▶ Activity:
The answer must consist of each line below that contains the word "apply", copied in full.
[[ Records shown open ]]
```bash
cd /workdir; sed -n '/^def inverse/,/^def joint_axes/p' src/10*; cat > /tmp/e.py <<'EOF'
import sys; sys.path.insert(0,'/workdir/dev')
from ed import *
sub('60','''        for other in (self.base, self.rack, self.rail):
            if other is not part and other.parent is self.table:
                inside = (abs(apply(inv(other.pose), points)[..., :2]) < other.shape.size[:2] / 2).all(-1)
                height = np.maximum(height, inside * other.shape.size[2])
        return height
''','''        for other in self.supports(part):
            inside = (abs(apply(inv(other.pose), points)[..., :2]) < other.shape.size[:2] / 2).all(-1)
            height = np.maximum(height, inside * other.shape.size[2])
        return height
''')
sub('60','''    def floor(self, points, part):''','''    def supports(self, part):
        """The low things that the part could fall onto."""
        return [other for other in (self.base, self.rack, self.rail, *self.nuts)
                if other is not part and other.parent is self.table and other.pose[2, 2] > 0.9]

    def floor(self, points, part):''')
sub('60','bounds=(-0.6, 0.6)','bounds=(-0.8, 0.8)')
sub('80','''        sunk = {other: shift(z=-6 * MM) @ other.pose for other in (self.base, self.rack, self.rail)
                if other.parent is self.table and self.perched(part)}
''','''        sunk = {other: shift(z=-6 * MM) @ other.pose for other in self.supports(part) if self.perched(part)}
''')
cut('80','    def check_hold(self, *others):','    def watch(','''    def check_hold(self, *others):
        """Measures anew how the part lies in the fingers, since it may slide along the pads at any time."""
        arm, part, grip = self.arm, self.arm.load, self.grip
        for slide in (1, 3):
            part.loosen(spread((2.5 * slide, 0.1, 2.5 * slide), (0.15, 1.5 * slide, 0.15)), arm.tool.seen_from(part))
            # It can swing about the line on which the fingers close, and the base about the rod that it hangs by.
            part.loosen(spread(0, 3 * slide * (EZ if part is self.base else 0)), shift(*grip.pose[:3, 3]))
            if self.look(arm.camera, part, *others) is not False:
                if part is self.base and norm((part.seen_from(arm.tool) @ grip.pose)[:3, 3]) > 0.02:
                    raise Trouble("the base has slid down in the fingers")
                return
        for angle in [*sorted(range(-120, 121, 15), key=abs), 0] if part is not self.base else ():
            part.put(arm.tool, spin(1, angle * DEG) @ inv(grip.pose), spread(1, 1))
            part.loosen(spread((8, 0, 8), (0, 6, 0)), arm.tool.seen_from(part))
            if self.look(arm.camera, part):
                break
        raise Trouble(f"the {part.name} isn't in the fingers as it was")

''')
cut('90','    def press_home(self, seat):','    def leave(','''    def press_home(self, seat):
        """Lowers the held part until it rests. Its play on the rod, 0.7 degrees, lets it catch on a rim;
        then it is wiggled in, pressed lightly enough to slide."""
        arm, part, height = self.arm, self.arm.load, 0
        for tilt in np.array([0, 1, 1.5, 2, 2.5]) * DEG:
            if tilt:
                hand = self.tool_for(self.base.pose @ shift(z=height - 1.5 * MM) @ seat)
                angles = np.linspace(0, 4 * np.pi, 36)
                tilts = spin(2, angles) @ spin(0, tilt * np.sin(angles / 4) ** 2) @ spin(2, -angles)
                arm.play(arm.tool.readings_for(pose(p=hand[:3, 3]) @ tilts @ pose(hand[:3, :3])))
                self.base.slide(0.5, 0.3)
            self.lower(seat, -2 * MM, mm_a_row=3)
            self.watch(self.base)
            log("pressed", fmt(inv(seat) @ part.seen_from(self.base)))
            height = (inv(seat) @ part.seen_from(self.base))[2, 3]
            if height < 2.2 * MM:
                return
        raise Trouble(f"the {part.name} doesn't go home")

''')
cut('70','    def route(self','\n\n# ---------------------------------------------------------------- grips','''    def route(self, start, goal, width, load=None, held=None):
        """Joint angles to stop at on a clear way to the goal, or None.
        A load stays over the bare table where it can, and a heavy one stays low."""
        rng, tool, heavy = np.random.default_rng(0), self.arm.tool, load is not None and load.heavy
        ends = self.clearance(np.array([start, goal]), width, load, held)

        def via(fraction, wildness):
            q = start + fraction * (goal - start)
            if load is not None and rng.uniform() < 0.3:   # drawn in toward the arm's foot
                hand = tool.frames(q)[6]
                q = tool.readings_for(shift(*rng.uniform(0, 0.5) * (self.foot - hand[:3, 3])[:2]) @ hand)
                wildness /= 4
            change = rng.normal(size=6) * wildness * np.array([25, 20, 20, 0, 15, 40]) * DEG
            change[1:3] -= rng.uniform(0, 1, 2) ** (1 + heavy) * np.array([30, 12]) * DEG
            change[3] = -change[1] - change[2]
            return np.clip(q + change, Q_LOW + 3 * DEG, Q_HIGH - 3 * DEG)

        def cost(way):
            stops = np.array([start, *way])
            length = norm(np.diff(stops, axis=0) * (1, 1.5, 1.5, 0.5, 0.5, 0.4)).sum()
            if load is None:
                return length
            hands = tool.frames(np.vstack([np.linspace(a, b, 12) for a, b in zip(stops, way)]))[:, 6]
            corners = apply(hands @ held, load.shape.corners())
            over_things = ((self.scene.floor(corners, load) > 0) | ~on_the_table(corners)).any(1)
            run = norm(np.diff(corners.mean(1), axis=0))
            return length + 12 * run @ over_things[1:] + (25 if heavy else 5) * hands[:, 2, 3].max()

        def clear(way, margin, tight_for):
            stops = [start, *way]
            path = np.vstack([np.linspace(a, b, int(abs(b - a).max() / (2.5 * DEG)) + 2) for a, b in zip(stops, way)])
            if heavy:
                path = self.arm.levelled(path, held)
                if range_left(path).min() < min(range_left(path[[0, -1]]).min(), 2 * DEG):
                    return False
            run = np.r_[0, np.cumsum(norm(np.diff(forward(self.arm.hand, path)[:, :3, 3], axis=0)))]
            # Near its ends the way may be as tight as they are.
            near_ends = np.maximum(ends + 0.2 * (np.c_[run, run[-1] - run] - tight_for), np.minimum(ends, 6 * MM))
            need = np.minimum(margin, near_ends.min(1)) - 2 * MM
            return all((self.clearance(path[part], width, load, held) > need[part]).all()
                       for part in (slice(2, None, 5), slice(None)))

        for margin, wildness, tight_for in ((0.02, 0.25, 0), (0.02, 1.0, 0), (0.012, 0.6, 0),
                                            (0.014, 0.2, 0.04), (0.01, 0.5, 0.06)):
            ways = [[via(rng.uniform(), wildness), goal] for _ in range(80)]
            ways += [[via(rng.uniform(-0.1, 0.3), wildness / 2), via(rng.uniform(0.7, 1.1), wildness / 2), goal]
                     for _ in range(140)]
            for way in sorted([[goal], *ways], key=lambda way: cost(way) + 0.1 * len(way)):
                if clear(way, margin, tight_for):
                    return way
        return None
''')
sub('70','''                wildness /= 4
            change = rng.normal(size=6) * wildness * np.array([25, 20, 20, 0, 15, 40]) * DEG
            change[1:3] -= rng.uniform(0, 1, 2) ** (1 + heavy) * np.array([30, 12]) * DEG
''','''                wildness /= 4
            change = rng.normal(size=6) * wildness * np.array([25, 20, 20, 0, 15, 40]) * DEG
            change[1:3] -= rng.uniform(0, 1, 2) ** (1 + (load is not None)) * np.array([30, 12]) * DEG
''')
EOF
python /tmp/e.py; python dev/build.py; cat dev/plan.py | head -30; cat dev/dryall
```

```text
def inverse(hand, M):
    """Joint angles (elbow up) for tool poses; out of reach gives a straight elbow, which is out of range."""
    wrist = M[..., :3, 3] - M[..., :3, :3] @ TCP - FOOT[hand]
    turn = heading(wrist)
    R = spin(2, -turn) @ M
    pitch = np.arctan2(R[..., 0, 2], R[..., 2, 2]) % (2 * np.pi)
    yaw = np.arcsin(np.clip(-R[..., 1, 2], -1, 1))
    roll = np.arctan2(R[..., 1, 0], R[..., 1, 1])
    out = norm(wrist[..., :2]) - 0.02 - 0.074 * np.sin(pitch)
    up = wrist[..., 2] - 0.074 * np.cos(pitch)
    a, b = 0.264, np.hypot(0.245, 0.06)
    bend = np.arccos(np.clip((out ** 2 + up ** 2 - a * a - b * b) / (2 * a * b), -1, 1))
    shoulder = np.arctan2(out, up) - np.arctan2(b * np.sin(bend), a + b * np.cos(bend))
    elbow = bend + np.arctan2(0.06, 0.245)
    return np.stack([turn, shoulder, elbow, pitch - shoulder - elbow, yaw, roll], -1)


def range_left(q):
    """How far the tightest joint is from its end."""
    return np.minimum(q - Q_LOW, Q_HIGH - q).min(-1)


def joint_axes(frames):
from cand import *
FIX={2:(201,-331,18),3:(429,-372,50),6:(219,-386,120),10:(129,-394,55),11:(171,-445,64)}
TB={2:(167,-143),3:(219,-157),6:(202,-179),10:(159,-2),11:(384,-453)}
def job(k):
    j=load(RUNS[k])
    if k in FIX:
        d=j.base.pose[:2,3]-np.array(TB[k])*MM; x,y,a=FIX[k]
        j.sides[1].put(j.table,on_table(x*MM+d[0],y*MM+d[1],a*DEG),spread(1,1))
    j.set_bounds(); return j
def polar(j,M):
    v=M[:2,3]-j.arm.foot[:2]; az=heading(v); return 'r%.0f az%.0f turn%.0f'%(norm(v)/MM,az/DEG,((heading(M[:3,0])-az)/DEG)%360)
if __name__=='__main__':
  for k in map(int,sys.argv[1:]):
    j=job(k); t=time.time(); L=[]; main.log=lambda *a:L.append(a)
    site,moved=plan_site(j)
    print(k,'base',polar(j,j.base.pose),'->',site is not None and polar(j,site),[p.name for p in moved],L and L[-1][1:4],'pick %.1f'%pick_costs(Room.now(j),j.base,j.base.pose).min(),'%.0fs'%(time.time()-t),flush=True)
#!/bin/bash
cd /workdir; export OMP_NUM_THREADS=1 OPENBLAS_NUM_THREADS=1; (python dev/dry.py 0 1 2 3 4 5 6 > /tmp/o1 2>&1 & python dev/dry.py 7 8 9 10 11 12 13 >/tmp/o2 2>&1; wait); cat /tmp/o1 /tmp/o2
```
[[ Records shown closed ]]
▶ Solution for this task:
                inside = (abs(apply(inv(other.pose), points)[..., :2]) < other.shape.size[:2] / 2).all(-1)
            inside = (abs(apply(inv(other.pose), points)[..., :2]) < other.shape.size[:2] / 2).all(-1)
            corners = apply(hands @ held, load.shape.corners())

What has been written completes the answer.